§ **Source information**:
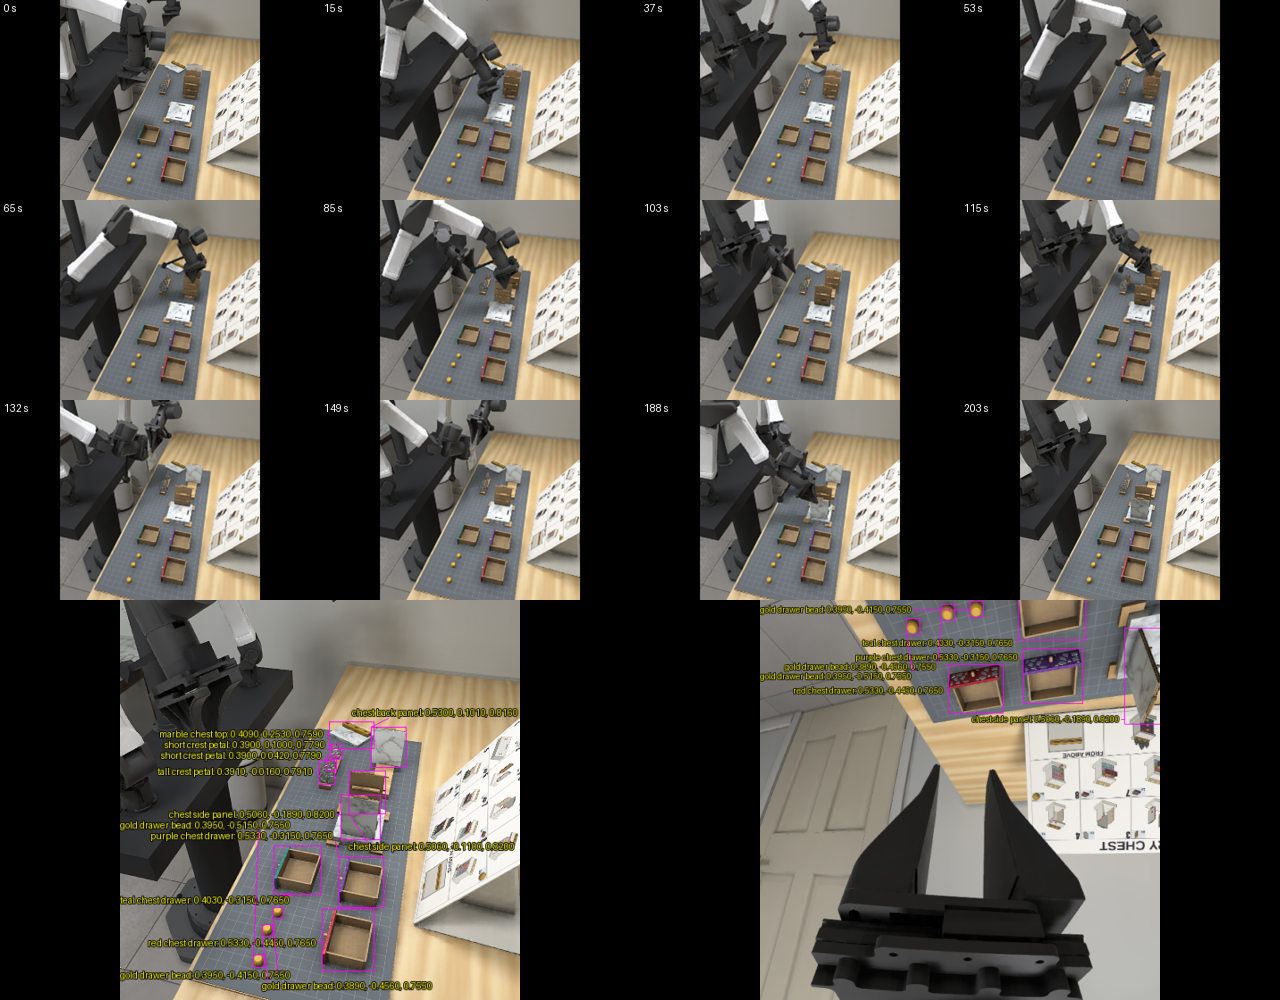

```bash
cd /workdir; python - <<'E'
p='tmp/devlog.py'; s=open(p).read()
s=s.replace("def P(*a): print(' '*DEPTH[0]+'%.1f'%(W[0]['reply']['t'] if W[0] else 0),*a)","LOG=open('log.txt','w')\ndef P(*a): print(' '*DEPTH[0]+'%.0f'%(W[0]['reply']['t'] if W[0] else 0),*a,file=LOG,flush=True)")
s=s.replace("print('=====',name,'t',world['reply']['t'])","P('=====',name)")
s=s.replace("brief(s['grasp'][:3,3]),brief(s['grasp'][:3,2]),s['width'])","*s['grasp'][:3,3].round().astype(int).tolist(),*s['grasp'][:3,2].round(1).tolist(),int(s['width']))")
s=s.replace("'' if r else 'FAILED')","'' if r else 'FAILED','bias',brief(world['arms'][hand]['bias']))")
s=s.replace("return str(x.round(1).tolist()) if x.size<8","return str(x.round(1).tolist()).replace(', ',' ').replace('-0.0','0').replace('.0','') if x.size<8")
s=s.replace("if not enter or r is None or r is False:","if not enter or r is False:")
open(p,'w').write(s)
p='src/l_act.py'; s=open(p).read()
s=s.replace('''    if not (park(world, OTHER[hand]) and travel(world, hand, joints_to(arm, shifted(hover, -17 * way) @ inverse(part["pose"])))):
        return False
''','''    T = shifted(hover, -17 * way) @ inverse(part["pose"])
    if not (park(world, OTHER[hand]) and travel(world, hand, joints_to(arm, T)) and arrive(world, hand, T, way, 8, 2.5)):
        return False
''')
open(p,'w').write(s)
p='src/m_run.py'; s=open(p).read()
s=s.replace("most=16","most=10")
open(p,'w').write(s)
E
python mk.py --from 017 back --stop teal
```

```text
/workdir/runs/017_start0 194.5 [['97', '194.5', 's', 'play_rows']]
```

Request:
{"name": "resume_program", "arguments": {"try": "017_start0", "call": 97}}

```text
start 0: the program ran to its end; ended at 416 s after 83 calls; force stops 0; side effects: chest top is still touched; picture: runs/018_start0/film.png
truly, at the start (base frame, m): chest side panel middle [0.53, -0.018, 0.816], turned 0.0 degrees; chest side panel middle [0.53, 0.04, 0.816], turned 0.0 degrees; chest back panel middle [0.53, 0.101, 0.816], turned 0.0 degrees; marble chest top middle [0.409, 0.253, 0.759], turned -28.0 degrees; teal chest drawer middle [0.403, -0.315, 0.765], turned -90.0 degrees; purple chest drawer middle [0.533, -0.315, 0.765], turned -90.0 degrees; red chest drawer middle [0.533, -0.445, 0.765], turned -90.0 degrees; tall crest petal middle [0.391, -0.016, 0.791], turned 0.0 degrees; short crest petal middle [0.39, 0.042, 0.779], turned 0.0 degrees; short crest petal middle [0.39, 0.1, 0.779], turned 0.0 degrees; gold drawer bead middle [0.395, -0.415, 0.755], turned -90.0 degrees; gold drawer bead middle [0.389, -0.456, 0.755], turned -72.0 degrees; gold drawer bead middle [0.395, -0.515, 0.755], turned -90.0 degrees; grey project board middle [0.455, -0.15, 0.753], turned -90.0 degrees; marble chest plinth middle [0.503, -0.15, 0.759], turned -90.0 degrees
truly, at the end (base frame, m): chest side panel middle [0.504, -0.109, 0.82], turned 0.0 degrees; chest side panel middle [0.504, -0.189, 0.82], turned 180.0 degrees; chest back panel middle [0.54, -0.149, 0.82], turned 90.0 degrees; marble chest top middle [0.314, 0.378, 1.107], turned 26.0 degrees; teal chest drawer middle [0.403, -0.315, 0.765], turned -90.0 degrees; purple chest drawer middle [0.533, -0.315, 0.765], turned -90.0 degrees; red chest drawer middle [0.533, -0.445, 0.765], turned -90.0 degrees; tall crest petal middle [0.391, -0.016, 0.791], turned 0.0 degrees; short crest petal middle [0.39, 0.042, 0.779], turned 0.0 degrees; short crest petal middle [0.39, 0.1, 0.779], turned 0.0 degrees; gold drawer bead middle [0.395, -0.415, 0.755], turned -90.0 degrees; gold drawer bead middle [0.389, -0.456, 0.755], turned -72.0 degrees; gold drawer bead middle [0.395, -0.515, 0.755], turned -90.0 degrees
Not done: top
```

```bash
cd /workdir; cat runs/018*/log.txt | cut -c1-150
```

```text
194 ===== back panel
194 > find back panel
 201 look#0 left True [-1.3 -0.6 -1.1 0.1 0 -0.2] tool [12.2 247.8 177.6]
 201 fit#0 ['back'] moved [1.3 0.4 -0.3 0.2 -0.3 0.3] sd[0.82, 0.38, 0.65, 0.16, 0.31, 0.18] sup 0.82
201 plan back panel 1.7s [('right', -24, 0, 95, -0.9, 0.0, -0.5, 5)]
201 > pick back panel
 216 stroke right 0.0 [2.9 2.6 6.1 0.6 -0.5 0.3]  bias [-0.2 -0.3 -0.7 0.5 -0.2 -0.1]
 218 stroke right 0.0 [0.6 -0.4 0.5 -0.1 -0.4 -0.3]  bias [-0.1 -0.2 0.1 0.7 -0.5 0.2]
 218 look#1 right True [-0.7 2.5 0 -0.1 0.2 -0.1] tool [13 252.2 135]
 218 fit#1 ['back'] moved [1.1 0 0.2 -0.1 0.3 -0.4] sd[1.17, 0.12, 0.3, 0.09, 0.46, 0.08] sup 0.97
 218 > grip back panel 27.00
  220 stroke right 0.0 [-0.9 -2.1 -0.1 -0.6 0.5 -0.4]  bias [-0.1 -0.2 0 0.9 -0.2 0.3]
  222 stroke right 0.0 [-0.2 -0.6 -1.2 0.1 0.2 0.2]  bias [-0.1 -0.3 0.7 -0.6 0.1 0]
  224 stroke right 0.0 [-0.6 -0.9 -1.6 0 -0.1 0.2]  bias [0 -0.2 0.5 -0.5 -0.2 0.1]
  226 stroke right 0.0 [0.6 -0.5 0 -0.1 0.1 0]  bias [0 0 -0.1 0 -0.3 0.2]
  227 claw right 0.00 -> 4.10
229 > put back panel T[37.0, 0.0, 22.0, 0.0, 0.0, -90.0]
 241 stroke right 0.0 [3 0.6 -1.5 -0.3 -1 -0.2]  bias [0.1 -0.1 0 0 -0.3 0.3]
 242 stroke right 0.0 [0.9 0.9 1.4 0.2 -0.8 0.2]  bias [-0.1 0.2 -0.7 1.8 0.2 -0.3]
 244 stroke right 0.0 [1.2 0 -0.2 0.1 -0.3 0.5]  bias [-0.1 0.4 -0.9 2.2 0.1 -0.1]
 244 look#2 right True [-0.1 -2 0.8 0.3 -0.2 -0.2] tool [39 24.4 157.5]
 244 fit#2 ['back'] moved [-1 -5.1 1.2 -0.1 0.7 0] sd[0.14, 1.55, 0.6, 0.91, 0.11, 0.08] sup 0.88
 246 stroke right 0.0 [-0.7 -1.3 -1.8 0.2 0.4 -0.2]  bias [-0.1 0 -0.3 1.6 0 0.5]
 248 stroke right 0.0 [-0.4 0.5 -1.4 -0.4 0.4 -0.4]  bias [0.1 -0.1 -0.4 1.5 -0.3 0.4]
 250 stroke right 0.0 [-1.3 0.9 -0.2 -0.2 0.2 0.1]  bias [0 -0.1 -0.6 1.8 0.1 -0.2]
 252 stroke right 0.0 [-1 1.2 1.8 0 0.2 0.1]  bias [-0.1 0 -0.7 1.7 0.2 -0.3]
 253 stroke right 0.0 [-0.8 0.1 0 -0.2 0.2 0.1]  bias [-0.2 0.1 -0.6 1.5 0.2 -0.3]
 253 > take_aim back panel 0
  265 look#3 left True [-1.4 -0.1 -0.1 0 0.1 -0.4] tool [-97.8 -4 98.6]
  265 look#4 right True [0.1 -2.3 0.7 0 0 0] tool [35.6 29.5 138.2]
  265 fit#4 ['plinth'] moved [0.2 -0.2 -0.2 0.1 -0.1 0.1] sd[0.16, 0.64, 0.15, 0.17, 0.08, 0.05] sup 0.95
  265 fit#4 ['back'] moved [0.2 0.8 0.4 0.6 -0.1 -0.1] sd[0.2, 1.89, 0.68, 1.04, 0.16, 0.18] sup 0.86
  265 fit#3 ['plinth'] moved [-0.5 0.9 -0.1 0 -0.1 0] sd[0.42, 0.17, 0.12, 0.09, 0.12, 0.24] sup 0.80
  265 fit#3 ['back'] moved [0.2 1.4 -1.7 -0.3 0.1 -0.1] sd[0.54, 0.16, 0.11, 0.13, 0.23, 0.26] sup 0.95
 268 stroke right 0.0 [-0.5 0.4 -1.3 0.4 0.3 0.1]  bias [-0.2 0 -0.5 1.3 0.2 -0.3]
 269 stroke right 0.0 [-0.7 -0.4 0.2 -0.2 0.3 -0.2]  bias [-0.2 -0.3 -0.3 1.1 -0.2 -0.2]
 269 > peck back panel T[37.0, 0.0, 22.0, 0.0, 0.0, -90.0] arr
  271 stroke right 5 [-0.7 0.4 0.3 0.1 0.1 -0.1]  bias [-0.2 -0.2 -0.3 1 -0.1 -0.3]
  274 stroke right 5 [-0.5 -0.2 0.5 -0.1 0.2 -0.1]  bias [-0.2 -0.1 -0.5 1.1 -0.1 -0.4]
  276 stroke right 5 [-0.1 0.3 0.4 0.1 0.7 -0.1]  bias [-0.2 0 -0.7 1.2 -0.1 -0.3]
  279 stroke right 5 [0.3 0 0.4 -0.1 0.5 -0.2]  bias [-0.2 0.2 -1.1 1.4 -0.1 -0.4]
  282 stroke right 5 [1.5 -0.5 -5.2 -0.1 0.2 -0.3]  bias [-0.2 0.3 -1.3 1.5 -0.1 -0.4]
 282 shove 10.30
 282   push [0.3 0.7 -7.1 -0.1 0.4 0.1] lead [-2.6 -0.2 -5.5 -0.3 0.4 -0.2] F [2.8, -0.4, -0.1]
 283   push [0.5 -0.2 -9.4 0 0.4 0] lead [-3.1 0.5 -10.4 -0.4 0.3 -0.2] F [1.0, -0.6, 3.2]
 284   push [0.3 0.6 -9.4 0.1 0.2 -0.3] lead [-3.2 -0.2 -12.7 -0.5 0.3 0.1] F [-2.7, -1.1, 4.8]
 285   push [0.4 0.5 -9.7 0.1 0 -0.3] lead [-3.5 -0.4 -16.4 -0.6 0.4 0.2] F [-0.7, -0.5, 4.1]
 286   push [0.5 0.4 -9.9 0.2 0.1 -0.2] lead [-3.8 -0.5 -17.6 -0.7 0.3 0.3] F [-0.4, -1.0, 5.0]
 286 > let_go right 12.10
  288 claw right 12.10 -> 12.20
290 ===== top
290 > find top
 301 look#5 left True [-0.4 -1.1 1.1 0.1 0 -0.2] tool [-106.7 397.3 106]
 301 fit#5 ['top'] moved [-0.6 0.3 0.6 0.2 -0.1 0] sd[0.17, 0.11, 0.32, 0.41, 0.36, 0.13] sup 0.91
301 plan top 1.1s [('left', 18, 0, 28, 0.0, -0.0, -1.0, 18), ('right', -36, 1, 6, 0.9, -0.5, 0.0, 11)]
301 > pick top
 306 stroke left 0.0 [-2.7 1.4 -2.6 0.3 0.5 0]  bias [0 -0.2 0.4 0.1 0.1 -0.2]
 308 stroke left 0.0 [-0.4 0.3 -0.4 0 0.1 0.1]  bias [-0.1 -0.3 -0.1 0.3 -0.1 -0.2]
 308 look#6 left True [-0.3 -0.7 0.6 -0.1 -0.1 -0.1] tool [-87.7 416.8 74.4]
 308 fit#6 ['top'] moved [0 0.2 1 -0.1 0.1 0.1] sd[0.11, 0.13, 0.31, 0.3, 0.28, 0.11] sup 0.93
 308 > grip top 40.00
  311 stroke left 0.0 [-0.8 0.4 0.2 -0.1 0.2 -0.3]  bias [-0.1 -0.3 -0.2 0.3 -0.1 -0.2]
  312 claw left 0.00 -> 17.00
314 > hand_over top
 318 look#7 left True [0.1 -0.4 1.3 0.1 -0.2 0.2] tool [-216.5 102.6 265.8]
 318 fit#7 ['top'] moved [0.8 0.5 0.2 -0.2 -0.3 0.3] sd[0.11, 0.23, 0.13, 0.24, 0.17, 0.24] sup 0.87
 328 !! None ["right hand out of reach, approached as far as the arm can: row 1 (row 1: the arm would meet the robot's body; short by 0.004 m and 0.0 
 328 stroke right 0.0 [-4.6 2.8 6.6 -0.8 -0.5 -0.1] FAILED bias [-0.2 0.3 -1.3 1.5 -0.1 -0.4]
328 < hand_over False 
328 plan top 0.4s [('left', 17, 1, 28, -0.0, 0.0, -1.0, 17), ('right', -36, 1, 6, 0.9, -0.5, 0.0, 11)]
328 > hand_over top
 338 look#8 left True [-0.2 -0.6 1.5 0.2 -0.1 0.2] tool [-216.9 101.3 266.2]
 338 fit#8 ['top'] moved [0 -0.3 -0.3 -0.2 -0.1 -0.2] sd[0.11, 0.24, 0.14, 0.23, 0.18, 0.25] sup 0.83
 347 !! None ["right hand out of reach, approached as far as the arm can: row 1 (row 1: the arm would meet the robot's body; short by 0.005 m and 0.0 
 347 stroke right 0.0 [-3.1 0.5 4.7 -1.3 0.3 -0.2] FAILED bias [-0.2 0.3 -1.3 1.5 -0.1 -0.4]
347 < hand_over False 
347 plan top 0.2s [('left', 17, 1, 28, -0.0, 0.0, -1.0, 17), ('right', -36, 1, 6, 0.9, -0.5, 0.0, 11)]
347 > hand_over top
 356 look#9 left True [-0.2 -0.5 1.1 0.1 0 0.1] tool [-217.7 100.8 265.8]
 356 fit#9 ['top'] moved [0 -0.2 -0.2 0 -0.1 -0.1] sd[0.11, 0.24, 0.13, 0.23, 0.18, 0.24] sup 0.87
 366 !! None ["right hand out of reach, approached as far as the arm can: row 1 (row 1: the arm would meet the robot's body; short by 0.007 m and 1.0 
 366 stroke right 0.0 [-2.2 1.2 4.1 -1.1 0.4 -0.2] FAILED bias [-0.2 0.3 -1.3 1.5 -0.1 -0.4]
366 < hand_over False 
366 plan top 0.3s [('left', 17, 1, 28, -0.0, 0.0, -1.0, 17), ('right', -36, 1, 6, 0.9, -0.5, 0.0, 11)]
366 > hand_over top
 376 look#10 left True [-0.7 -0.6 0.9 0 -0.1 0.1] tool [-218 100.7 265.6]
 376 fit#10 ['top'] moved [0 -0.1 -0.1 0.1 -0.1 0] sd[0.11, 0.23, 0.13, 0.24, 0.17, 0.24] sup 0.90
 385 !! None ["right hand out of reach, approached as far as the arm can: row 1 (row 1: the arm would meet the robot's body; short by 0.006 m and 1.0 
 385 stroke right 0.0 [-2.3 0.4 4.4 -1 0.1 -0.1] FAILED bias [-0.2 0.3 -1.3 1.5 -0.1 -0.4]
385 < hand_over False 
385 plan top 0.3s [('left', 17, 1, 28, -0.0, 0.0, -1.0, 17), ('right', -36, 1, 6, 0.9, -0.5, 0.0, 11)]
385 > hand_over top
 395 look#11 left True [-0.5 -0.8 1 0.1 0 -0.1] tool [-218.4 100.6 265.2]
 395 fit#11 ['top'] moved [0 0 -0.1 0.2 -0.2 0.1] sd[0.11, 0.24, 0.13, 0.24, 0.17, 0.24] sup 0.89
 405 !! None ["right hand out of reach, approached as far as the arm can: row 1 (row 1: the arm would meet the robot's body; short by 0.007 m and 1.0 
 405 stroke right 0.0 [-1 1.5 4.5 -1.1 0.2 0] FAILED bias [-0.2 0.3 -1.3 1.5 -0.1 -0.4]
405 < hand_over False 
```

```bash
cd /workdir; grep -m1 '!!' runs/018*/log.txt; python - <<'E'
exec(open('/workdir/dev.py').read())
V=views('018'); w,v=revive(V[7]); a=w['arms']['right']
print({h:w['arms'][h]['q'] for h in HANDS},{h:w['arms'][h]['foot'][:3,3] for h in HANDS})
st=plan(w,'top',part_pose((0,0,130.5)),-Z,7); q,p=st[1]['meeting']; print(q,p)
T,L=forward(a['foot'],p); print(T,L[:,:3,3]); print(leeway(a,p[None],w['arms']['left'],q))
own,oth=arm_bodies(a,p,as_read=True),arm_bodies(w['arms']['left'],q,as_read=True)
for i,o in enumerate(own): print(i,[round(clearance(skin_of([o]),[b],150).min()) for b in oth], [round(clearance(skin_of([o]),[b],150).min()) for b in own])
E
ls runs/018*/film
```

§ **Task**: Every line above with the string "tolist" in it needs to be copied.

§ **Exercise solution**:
s=s.replace("brief(s['grasp'][:3,3]),brief(s['grasp'][:3,2]),s['width'])","*s['grasp'][:3,3].round().astype(int).tolist(),*s['grasp'][:3,2].round(1).tolist(),int(s['width']))")
s=s.replace("return str(x.round(1).tolist()) if x.size<8","return str(x.round(1).tolist()).replace(', ',' ').replace('-0.0','0').replace('.0','') if x.size<8")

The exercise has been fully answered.